Seventh-day Adventist minister and author

Morris L. Venden (April 5, 1932 - February 10, 2013) was a Seventh-day Adventist preacher, teacher, and author, who was also a member of the Voice of Prophecy team as an associate speaker.

==Biography==
Venden was born to Melvin Venden and Ivy Ruth Venden. He graduated from Fresno Adventist Academy in 1949, and received a degree from Pacific Union College, as well as several honorary degrees. He died on February 10, 2013, in College Place, Washington succumbing to FTD (Frontotemporal Dementia), a rare form of dementia.

He pastored several large Seventh-day Adventist churches such as the La Sierra University Church and Pacific Union College Church on the campus of Pacific Union College in California, and Union College Church in Nebraska. Later he pastored the Azure Hills Seventh-day Adventist Church near Loma Linda, California, from which he retired in August, 1998.

Venden then joined the Voice of Prophecy team as an associate speaker. As well as appearing on Voice of Prophecy radio broadcasts, he was also a popular speaker at both national and international Seventh-day Adventist church events.

One source described him as a "master" of the art of preaching amongst Seventh-day Adventists.

Venden was married to Marilyn, and together they ministered mostly to students and young professionals.
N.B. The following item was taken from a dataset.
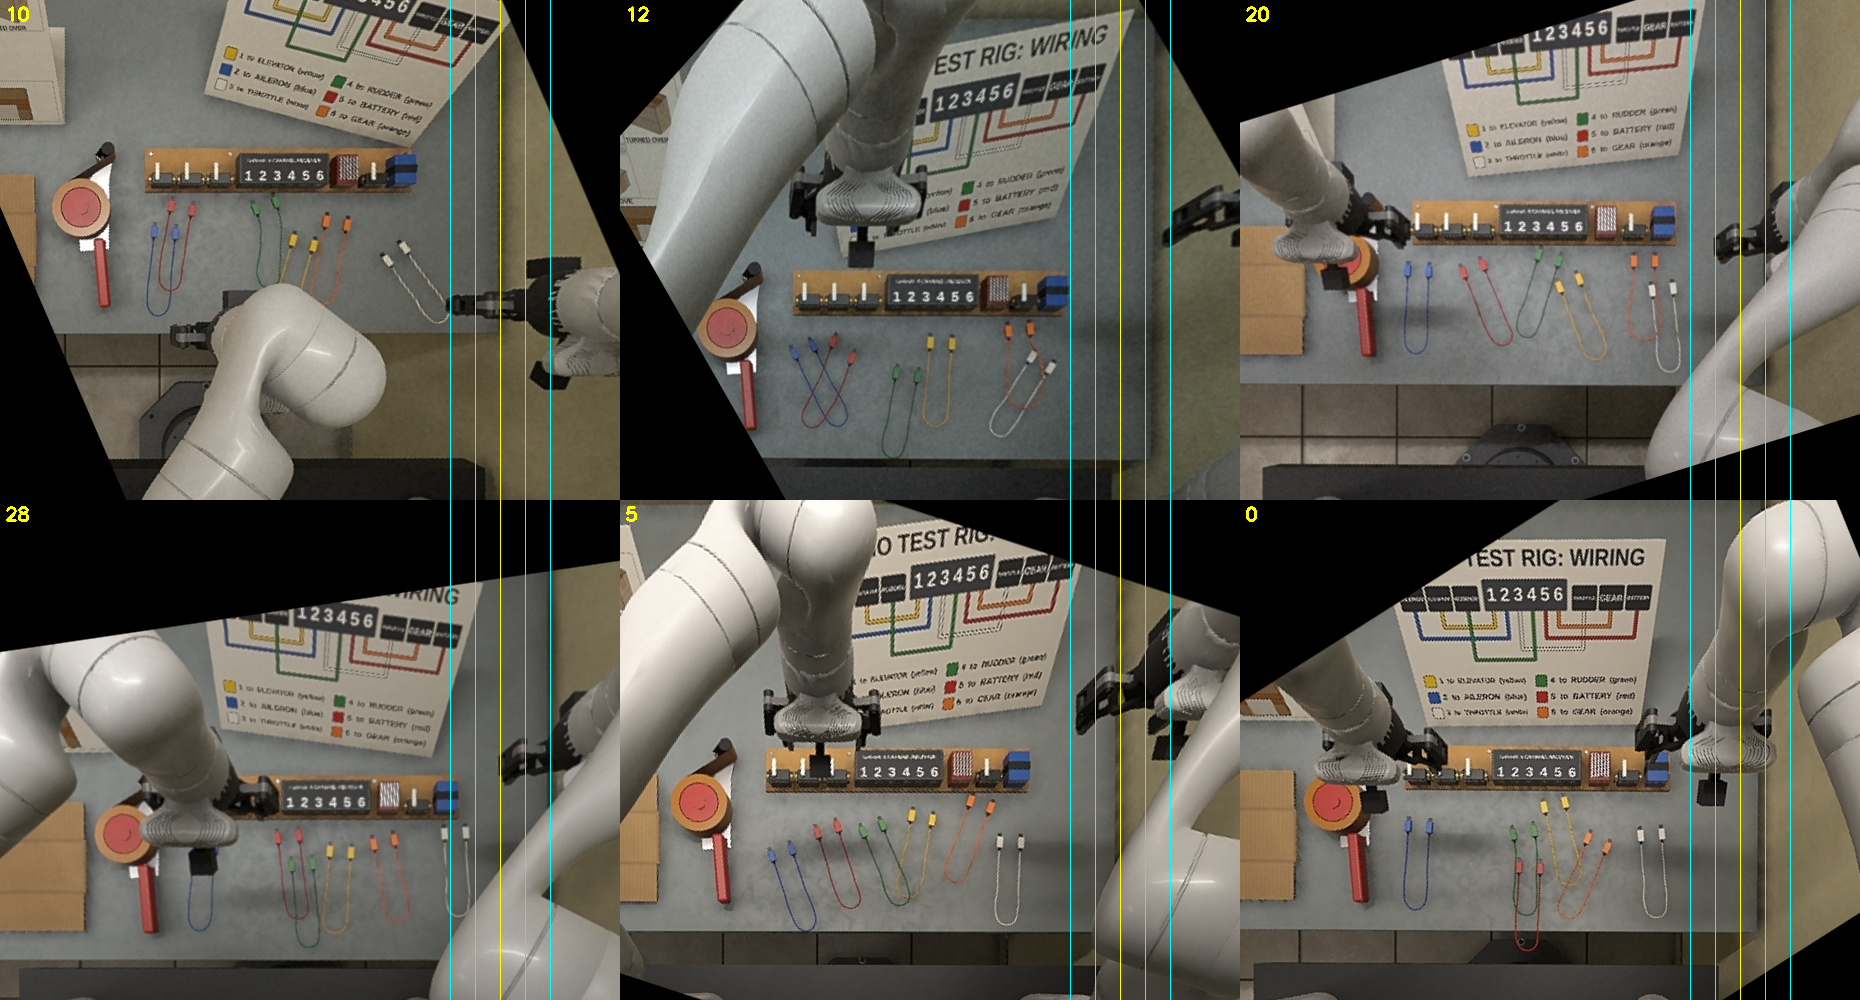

Venden was a strong advocate of both justification and sanctification by faith alone. He also was a strong supporter of the Pillars of Seventh-day Adventism including the investigative judgment. He is remembered for his parables and dry humor. As a young minister he was deeply influenced by H. M. S. Richards Sr., the founder of the Voice of Prophecy radio program.

==Publications==
Venden wrote for a Seventh-day Adventist church membership audience and published more than 30 books. Many discuss theological issues and their application in a person's life. These books were not peer-reviewed and were published by non-academic, Seventh-day Adventist church publishing houses.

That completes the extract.